Introduction

For Garage’s sixth Atrium Commission Berlin-based artist Anri Sala presented an installation of sound and sculpture entitled The Last Resort. Responding to the architecture and acoustics of the 9.5-meter high atrium space, the artist has developed a site-specific work featuring thirty-eight snare drums that generate sound in response to vibrations emanating from loudspeakers within each instrument.

 

At the core of the piece is a new rendition of Mozart’s Clarinet Concerto in A Major, written in 1791. One of the composer’s last works, it became a pivotal musical creation of the Enlightenment, which was a time when European nations were rethinking the constructs of politics and science. Exploring the cultural complexity of the period, Sala replaces the original tempo indications in Mozart’s composition with instructions based on wind conditions recorded by émigré James Bell during his sea voyage from England to Australia. At the time, winds and currents could significantly affect the journey and often determined its success or failure. Inserted into the score, the daily account of the weather transforms Mozart’s Concerto to reflect moments of doldrums, light breezes, strong gusts of wind, and storms.

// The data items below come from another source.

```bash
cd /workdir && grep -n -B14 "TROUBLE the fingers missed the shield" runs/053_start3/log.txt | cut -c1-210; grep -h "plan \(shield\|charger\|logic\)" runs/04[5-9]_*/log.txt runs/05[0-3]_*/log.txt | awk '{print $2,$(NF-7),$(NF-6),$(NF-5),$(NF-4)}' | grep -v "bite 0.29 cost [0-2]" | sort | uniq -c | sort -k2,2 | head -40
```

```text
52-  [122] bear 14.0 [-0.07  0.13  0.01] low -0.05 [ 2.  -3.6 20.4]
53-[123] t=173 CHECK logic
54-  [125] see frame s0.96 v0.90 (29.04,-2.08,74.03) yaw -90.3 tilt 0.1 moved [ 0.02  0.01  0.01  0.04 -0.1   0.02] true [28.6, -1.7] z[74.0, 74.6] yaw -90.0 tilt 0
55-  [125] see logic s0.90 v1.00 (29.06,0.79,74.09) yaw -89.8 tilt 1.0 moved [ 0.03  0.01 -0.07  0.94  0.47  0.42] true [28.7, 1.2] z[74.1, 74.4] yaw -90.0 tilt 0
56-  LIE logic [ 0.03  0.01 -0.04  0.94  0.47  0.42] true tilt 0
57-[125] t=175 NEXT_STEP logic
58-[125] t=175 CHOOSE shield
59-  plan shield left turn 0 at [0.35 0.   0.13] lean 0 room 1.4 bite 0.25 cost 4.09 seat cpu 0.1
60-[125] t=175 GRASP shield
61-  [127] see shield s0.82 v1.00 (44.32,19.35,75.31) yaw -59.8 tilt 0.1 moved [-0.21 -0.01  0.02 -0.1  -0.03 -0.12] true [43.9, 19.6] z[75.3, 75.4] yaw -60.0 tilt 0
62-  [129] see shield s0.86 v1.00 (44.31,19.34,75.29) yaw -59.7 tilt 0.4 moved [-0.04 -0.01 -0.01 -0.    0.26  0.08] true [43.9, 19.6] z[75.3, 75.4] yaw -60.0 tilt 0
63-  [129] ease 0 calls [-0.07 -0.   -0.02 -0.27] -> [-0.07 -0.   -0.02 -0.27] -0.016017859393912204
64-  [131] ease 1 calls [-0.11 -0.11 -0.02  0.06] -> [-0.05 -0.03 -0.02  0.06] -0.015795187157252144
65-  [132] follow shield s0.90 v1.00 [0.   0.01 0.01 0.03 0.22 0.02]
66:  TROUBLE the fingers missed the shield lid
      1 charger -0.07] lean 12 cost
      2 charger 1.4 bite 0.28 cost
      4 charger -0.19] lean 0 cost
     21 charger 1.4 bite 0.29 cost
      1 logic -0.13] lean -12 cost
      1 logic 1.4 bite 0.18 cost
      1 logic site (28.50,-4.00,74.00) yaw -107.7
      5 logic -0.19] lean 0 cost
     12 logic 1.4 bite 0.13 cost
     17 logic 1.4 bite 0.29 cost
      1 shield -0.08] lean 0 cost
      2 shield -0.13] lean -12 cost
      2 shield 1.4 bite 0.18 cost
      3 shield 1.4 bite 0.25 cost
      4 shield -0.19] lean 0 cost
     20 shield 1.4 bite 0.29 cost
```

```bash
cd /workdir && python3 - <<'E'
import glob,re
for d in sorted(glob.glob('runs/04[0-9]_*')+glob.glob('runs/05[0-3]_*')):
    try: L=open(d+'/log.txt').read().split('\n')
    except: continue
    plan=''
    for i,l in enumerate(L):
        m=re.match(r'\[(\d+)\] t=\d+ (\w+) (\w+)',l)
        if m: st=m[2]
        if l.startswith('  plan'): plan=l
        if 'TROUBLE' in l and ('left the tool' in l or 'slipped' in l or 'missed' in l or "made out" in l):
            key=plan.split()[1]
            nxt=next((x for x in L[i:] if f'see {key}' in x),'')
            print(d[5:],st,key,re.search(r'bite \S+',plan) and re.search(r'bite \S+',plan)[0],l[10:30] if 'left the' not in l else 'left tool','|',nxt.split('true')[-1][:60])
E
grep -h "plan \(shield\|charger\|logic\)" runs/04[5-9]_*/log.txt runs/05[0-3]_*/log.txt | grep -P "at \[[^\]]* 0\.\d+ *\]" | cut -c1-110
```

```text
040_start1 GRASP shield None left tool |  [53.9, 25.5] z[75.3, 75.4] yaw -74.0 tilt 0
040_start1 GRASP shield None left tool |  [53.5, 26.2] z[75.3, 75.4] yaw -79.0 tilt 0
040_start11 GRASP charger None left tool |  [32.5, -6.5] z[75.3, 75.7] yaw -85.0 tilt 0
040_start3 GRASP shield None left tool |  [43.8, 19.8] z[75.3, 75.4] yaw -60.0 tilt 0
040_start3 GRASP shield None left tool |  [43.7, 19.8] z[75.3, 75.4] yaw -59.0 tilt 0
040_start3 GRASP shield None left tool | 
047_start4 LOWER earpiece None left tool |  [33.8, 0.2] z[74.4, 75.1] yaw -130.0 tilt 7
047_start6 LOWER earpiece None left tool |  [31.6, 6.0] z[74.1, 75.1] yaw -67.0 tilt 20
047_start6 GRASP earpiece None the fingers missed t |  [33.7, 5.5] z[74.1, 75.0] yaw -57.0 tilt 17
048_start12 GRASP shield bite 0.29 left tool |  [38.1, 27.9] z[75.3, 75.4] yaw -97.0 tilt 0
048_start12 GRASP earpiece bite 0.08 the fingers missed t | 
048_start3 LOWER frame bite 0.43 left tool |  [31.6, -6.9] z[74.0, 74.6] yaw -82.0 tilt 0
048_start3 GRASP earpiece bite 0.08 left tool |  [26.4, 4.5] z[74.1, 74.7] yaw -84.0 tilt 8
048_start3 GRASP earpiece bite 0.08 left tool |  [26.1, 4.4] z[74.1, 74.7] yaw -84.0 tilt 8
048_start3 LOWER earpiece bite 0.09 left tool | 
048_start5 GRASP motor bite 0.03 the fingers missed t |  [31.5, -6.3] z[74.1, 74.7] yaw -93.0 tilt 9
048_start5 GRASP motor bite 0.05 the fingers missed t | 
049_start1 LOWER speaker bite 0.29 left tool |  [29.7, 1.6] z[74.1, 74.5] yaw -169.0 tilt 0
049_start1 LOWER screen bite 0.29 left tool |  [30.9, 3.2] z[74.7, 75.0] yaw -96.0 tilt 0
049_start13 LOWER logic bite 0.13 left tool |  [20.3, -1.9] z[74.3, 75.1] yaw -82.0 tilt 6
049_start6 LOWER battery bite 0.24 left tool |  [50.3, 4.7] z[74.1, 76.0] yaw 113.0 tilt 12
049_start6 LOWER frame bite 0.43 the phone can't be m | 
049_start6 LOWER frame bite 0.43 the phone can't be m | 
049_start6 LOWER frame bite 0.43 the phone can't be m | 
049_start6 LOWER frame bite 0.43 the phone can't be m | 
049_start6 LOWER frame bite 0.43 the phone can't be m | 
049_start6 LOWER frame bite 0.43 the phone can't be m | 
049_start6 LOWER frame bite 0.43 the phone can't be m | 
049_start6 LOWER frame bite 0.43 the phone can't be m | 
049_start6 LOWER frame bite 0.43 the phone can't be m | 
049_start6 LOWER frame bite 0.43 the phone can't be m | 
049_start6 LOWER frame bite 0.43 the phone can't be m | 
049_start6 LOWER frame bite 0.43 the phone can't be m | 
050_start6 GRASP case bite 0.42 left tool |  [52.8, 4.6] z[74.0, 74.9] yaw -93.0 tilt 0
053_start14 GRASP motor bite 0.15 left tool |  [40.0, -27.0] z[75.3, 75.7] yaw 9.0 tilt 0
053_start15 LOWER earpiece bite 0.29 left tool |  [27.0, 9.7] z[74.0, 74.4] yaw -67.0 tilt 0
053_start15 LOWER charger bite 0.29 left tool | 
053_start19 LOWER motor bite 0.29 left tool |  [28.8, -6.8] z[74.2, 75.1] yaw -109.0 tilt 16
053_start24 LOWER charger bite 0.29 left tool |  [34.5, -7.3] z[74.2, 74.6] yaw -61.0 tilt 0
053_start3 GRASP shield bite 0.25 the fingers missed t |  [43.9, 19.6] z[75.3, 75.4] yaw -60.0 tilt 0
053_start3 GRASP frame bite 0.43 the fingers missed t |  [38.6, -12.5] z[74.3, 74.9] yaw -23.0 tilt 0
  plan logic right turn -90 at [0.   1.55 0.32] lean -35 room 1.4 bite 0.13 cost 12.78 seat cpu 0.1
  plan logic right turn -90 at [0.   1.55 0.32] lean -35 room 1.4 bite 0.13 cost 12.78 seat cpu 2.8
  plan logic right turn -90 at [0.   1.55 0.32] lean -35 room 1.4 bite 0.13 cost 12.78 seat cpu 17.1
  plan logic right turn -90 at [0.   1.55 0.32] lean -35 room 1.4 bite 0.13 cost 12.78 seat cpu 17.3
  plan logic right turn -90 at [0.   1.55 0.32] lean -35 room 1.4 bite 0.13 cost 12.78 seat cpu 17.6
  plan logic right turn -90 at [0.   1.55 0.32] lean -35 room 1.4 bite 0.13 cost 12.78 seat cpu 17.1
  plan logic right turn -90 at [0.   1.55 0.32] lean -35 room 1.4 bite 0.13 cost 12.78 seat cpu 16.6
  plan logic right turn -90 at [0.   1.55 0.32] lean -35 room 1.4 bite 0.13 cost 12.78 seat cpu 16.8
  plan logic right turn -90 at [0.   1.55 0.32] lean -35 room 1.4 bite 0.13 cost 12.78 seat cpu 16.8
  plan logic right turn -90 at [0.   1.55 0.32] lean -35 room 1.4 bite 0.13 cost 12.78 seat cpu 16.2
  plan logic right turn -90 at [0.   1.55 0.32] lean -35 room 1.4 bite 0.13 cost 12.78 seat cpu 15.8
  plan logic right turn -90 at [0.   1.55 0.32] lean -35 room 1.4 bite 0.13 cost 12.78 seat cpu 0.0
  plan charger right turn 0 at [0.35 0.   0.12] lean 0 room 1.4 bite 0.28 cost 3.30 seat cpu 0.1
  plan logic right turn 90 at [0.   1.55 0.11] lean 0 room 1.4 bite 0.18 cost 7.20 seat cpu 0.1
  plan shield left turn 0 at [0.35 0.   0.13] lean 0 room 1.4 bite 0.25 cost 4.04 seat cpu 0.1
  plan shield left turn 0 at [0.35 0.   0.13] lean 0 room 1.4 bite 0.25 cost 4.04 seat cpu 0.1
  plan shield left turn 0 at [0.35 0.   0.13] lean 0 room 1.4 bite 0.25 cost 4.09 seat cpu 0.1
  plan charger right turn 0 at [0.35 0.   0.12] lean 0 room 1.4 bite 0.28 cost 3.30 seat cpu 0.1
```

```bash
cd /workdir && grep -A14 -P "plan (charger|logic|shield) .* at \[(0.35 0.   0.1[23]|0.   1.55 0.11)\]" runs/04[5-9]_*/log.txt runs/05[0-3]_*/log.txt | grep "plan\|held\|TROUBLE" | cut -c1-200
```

The composition is thus distorted—or, as Sala puts it, corrupted—by unforeseen travel conditions that go against the composer’s original intention. “My aim was to compose with corruption,” he explains. “I wanted to imagine […] what would become of Mozart’s Clarinet Concerto if it were to float and drift like a message in a bottle, until it is washed ashore after a long voyage.” As such, The Last Resort amplifies what the artist describes as “contradiction between the departure point of some remarkable principles of the Enlightenment—such as tolerance and a non-judgmental acceptance of the other—and their fallouts on arrival, exacerbating prejudices, which in turn caused untold devastation and loss.”